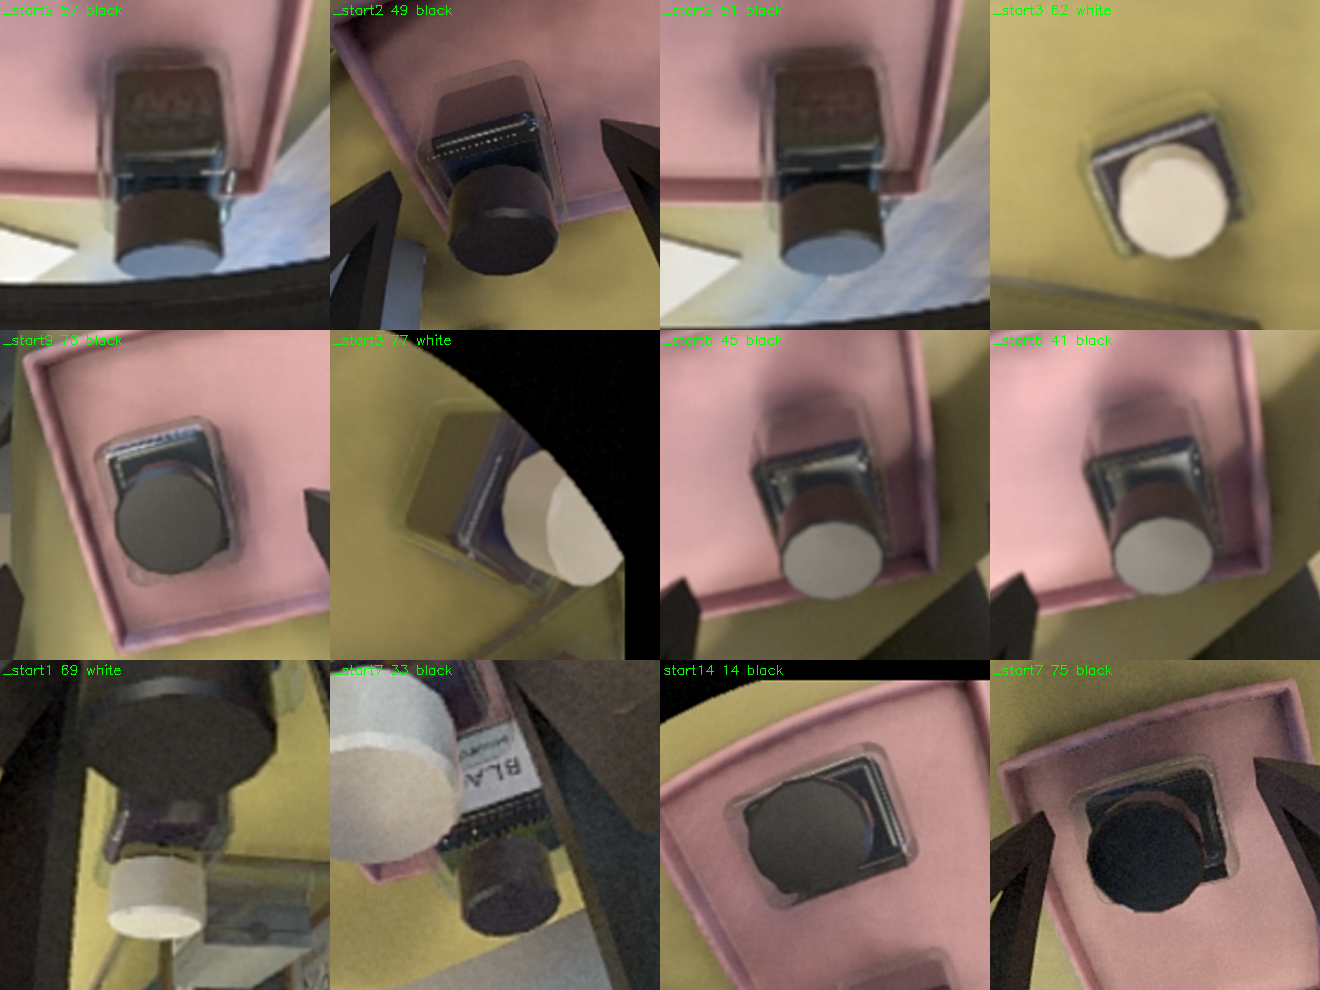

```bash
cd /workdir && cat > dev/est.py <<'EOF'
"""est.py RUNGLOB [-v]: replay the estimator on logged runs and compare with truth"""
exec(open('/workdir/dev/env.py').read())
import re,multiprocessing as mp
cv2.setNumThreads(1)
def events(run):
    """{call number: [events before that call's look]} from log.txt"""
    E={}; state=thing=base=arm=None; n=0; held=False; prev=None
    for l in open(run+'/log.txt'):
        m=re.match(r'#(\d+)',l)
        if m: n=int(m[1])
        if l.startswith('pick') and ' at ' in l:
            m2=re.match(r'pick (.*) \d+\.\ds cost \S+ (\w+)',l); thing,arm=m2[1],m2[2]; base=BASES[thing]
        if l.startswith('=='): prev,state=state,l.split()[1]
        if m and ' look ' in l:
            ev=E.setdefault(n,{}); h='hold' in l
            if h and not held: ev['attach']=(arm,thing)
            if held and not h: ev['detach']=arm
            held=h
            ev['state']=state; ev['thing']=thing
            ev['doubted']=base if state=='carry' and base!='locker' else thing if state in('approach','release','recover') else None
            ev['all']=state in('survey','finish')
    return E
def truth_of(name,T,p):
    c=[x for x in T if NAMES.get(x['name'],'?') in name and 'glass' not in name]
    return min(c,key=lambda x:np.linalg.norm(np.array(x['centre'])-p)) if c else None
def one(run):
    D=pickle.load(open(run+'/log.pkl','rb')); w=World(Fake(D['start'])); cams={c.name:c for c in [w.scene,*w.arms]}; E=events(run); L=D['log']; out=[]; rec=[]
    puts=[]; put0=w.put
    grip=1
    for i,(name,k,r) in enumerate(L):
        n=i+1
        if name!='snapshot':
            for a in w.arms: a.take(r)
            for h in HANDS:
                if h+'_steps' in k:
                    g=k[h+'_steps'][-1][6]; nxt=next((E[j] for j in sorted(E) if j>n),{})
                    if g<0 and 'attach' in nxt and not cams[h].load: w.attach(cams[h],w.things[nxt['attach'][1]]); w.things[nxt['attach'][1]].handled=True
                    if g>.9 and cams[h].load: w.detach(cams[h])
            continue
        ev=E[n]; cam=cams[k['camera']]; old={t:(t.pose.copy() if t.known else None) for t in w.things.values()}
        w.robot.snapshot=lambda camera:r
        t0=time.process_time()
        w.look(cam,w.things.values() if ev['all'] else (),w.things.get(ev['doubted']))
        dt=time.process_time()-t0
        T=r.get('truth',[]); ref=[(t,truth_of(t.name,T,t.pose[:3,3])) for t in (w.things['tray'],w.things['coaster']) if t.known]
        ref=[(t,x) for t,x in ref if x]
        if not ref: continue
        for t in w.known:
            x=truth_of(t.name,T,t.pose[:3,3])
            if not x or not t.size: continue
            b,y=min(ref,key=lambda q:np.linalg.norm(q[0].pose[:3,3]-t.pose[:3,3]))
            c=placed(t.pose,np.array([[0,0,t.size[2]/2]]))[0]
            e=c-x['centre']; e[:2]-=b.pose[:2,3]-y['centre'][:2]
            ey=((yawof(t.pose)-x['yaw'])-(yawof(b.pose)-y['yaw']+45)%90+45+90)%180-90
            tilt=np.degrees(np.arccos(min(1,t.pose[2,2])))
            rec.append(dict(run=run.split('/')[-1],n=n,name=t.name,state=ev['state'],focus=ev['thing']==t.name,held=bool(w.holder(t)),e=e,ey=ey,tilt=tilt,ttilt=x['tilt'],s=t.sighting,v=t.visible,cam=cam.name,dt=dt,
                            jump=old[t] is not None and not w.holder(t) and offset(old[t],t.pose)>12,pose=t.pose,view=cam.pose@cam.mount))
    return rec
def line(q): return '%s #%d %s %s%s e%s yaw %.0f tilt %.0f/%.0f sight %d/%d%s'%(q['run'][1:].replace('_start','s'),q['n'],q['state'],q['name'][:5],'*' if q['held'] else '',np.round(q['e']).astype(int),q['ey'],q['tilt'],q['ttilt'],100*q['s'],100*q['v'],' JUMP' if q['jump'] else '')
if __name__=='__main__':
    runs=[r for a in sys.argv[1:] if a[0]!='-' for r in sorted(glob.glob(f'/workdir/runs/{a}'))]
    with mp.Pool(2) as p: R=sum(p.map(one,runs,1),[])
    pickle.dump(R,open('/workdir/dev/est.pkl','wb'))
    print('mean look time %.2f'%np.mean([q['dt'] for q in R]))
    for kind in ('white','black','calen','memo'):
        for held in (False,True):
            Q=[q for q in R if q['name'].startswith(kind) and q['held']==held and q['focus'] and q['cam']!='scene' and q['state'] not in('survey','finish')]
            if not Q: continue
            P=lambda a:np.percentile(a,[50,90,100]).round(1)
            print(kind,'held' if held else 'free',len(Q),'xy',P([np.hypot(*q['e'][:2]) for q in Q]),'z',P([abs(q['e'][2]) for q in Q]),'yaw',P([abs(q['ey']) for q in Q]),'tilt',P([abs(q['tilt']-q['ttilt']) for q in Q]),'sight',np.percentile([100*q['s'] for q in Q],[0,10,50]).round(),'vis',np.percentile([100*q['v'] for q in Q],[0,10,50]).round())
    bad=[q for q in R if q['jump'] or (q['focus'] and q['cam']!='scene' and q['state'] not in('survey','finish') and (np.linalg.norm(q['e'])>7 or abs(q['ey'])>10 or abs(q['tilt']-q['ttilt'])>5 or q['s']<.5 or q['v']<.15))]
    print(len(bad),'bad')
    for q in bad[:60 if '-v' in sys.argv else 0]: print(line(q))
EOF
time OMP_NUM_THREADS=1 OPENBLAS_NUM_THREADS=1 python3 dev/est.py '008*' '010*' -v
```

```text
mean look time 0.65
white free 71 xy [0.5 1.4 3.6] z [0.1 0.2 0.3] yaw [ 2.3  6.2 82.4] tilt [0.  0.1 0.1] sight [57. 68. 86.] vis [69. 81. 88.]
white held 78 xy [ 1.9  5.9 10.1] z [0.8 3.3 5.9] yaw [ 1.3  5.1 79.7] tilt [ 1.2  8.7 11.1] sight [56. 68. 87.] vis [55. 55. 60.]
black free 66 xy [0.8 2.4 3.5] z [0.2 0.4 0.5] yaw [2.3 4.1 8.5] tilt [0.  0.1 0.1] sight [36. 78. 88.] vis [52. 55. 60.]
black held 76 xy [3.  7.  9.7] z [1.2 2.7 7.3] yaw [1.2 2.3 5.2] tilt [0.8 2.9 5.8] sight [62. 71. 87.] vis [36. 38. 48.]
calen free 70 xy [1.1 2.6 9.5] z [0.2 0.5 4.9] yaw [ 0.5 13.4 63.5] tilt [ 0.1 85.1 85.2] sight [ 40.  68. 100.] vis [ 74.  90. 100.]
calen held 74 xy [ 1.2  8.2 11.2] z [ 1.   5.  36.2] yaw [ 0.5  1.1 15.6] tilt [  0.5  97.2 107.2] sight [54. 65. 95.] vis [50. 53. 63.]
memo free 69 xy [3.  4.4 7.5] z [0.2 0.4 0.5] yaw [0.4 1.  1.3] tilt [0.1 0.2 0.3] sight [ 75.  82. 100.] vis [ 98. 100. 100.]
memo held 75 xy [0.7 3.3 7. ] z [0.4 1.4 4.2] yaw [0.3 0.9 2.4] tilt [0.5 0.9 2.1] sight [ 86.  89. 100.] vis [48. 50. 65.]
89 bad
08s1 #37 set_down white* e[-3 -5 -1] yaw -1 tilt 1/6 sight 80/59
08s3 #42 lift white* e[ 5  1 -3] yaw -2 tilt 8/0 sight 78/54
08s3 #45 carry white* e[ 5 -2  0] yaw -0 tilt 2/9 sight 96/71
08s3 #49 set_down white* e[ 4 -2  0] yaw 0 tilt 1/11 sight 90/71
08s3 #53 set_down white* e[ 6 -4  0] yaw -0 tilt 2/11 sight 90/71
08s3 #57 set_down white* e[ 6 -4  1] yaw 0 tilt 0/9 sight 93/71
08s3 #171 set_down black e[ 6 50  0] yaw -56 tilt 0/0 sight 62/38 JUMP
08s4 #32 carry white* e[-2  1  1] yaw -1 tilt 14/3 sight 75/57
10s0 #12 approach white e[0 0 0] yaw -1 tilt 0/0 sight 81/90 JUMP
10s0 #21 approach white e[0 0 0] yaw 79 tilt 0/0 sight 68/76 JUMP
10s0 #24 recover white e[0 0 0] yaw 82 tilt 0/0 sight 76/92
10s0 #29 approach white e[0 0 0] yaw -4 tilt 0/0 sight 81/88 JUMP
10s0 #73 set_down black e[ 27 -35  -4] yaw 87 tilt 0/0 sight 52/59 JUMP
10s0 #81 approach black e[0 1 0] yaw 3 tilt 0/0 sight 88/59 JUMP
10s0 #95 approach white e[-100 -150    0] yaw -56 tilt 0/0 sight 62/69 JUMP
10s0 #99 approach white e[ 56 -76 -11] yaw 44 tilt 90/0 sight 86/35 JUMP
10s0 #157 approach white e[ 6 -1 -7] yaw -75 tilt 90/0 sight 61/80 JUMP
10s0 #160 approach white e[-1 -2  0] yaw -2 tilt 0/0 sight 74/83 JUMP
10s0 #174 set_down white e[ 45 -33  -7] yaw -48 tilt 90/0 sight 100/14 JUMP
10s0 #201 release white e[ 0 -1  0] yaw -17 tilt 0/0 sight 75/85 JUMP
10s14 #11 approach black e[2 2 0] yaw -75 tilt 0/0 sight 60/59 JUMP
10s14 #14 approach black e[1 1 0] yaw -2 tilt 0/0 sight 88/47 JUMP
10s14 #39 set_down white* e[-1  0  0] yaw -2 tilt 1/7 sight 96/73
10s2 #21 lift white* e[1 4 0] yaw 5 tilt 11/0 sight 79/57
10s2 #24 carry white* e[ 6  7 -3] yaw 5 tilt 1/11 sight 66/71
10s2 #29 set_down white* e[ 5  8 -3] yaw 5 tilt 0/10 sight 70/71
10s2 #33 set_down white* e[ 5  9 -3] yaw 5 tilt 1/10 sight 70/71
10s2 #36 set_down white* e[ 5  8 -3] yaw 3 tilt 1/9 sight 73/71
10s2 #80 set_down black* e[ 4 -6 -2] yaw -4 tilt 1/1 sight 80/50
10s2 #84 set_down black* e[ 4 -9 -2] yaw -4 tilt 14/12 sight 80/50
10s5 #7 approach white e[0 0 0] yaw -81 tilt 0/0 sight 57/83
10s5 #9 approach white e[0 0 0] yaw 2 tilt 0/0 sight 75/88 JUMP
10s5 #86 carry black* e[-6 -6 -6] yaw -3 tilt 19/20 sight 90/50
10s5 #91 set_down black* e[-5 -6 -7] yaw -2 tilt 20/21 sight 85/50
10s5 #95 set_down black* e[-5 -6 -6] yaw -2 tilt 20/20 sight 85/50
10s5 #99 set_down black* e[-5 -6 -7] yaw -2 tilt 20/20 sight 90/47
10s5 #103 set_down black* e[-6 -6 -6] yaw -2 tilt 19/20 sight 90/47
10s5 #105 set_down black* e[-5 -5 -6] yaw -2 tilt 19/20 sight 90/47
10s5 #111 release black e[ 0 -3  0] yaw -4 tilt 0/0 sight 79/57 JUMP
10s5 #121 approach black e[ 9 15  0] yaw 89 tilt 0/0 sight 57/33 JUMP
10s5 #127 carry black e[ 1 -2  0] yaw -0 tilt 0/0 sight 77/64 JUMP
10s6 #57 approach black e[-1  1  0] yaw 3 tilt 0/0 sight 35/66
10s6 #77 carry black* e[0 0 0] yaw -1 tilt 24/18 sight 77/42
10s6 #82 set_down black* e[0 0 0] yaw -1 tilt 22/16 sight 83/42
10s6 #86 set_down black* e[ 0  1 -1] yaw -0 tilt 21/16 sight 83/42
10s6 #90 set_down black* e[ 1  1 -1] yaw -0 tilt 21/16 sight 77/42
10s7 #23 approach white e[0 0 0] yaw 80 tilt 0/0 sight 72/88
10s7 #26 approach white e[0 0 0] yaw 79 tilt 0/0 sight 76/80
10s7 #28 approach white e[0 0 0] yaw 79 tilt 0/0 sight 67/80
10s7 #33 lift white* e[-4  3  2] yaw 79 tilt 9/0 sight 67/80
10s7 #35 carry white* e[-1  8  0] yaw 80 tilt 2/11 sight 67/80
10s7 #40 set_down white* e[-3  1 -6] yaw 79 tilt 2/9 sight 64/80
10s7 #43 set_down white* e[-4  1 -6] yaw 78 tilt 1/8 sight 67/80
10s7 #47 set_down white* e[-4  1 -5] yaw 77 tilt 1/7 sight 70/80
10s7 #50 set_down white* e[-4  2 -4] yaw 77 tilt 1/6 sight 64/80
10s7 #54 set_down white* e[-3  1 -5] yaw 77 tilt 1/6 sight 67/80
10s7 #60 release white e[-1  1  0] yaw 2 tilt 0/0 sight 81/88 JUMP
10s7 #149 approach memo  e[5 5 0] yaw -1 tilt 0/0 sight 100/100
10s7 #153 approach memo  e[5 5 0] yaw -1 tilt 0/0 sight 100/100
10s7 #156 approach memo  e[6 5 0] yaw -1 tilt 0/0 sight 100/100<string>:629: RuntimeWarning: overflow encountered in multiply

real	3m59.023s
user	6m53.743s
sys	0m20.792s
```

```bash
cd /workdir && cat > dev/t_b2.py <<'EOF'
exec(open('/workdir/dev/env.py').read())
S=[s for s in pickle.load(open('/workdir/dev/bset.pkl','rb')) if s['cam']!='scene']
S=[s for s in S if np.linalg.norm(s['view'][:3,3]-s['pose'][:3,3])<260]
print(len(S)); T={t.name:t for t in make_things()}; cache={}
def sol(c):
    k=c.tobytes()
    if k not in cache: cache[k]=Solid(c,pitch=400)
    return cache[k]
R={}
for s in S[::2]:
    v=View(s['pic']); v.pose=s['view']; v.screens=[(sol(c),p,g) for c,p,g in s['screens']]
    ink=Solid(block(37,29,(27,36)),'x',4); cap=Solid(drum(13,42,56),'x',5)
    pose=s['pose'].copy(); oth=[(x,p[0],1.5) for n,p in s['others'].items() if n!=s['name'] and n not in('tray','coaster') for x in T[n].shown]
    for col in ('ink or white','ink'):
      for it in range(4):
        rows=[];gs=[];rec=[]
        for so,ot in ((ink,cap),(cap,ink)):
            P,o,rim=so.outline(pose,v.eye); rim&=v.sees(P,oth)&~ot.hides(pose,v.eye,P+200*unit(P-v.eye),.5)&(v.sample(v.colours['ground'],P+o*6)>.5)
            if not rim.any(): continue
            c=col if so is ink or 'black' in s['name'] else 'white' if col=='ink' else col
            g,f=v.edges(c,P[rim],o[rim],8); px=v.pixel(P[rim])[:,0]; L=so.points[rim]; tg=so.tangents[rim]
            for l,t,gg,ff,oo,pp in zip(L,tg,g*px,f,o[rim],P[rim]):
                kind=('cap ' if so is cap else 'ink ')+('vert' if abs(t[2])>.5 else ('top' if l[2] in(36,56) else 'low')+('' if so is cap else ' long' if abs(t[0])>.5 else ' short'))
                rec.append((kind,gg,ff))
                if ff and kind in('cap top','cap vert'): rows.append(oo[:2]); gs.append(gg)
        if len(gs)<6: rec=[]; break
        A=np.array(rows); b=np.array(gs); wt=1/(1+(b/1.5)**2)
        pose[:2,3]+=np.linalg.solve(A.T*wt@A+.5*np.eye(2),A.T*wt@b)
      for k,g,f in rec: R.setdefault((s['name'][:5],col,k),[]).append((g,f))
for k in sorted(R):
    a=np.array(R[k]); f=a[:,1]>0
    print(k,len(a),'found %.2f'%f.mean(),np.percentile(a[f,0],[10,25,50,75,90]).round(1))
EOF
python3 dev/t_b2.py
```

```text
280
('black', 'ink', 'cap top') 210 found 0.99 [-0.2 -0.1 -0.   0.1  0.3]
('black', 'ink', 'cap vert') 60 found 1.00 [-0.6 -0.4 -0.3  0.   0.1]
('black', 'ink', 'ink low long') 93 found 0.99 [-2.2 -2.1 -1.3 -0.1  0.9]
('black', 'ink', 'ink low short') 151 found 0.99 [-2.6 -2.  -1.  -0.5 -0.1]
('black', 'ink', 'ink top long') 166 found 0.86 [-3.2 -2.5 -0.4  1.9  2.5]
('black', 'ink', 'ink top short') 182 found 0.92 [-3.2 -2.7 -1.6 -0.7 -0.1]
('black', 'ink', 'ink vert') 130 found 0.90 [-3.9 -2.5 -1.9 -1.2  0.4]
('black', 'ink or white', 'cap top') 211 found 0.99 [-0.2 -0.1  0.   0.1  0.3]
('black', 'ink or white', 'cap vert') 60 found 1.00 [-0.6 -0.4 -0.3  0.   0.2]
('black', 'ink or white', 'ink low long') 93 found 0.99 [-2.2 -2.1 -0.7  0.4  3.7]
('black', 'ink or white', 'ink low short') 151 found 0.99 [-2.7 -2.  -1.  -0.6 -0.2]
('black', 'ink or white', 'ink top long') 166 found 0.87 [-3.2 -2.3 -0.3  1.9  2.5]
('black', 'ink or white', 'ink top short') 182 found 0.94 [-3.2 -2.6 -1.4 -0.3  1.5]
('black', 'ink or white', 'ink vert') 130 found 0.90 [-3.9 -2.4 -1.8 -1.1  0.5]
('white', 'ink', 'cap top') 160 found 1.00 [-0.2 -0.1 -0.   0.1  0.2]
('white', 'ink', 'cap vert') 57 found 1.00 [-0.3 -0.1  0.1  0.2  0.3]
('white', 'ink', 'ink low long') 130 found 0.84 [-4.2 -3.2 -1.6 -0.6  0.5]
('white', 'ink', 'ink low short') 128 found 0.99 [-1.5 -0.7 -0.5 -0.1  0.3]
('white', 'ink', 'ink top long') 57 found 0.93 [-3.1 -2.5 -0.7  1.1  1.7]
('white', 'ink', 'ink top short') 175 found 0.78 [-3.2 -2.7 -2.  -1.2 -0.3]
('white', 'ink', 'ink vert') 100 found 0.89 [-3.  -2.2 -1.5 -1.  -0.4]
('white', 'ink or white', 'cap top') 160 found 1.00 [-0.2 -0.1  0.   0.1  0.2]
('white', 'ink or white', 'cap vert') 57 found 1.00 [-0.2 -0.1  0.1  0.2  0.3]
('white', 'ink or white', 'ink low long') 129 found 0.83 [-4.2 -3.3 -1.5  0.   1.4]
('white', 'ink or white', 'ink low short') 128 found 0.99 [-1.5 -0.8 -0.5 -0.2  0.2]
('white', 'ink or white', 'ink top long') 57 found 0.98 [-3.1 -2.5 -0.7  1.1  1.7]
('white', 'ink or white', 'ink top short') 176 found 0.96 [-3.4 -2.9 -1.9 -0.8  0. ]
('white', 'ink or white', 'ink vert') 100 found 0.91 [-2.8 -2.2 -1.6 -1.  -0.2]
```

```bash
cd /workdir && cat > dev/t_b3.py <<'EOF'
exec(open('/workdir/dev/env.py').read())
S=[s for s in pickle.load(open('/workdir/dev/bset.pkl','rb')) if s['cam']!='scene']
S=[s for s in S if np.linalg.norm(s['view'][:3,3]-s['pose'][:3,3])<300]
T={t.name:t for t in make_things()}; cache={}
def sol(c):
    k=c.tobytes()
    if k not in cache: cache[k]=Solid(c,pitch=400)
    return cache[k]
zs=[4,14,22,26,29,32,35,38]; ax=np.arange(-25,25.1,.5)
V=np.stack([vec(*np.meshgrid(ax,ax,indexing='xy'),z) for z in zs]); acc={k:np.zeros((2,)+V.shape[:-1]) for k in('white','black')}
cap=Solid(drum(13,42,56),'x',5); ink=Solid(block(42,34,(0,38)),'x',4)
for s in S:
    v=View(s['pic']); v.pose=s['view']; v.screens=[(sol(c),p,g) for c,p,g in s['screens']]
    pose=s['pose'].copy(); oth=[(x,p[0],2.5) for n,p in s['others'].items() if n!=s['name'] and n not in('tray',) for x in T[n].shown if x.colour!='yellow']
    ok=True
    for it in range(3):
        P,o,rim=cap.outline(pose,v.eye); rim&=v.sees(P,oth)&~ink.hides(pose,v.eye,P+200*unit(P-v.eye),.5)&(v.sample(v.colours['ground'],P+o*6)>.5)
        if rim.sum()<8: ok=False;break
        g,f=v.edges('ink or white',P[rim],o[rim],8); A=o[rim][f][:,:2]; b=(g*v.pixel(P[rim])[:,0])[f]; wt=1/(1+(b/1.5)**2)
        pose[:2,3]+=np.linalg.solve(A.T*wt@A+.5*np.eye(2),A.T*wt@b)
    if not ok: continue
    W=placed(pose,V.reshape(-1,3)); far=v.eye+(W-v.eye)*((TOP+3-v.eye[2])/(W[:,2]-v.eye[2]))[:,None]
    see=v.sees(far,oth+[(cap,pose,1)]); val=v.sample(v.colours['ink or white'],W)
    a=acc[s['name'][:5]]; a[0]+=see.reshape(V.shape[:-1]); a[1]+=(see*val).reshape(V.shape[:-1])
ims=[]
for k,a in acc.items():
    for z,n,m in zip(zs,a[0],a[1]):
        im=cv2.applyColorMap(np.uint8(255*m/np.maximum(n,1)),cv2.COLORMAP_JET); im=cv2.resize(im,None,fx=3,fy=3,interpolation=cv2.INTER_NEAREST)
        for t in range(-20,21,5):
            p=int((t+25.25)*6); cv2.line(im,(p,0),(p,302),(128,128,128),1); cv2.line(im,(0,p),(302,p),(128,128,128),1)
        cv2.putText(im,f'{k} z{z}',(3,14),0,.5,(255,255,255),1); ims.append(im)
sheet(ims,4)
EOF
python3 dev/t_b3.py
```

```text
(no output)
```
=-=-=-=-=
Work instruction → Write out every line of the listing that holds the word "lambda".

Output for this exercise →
    return min(c,key=lambda x:np.linalg.norm(np.array(x['centre'])-p)) if c else None
        w.robot.snapshot=lambda camera:r
            b,y=min(ref,key=lambda q:np.linalg.norm(q[0].pose[:3,3]-t.pose[:3,3]))
            P=lambda a:np.percentile(a,[50,90,100]).round(1)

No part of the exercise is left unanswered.